The specific group or class of people for whose benefit the insurance was established was specifically defined in the Policy. The ‘insured’ was defined as every individual practitioner who was practising as such in South Africa and was in possession of or would have been obliged to apply for a current Fidelity Fund Certificate. Viewed cumulatively, the above factors showed that the nature of the contractual rights under the Policy indicated the insured as a delectus personae. The contracts gave no right of indemnity to anyone but a legal practitioner. From the point of view of the respondent, the identity of the insured mattered.

Constitutional law

Cooperative governance – referral of dispute to state organs for resolution: In the case of Cape Gate (Pty) Ltd and Others v Eskom Holdings SOC Ltd and Others [2019] 1 All SA 141 (GJ) the first respondent, Eskom, supplied bulk electricity to the second respondent, Emfuleni Municipality, for redistribution to private consumers within its geographic area of jurisdiction. The first applicant, Cape Gate, and others were such private consumers whose accounts with the second respondent were up to date. However, the second respondent did not pay Eskom for electricity supplied and over time the debt exceeded R 1 billion. As a debt control measure, Eskom gave notice of its intention to disrupt electricity supply to the second respondent. Because of the nature of business conducted by the applicants, disruption of electricity supply could only mean one thing, namely shut down and loss of work for the workers. To prevent the threatened disruption the applicants approached the High Court for an interim interdict preventing Eskom from carrying out its threat. The interdict was to operate until the decision of Eskom to disrupt electricity supply was reviewed in legal proceedings. The applicants also asked for a court order authorising them to pay directly to Eskom for electricity consumed instead of paying to the second respondent, which did the monthly billing. Both the Gauteng Provincial Government (GPG) and the National Treasury intervened in the saga and indicated that they needed three months to come up with a recovery plan for the second respondent. However, because of a history of not honouring promises and not complying with a court order, Eskom insisted that it would interrupt electricity supply within one month.

The Full Court of the GJ per Keightley, Makume and Van der Linde JJA granted the interim interdict, which, was to operate until the dispute was resolved within six months, failing which, the matter could be set down for hearing of a review of Eskom’s decision to interrupt the supply of electricity. The issue of resolving the R 1 billion, which was owed by the second respondent was referred to the affected organs of state to resolve within the given six months. In the meantime, the applicants were authorised to pay their electricity bills directly to Eskom, while the mark-up (commission) was to be paid to the second respondent. Save for specified aspects thereof, costs were reserved for finalisation of the matter.

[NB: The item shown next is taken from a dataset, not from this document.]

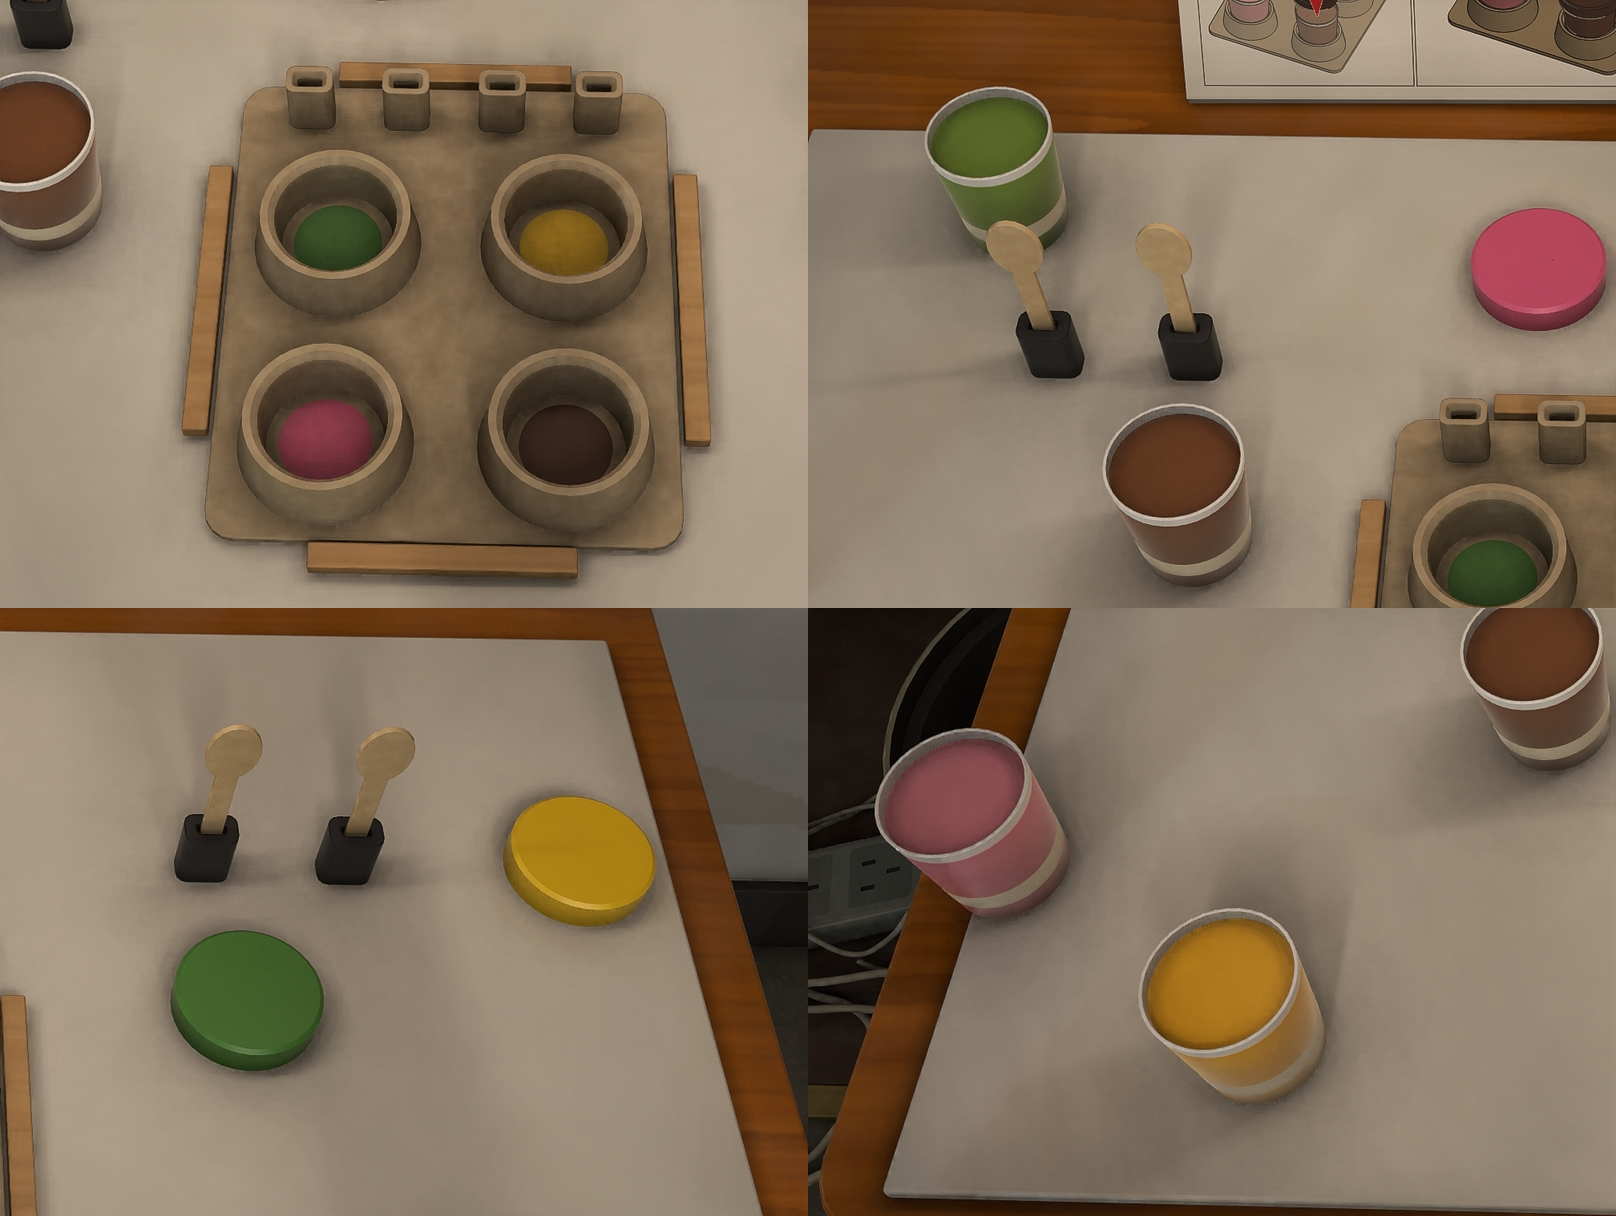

The court held that the decision to interrupt the supply of electricity was an administrative action, which entitled the applicant to challenge it under the Promotion of Administrative Justice Act 3 of 2000 (PAJA). Interruption of electricity supply was not rational as it was not going to help the second respondent pay its debt to Eskom, but would only destroy the applicants’ businesses. Therefore, the interruption decision could not, reasonably and rationally speaking, given the second respondent’s financial crisis, bring it the payment that Eskom was looking for. The interruption decision was accordingly reviewable under PAJA.

In the present case there were not only more parties involved, including the National Treasury but the GPG as well. The dispute was multifaceted and concerned how to resolve the indebtedness, given that the second respondent was not paying, could not pay and had what the Constitution in s 139 described as ‘crisis in its financial affairs’. The GPG had embarked on the constitutionally and statutorily envisaged route of placing the second respondent under administration and that of procuring an appropriate recovery plan. Mechanisms and procedures had been provided for purposes of settling the dispute as found in the Constitution (s 139) and the Local Government: Municipal Finance Management Act 5 of 2003. That route would eventually open access by Eskom to National Treasury intervention.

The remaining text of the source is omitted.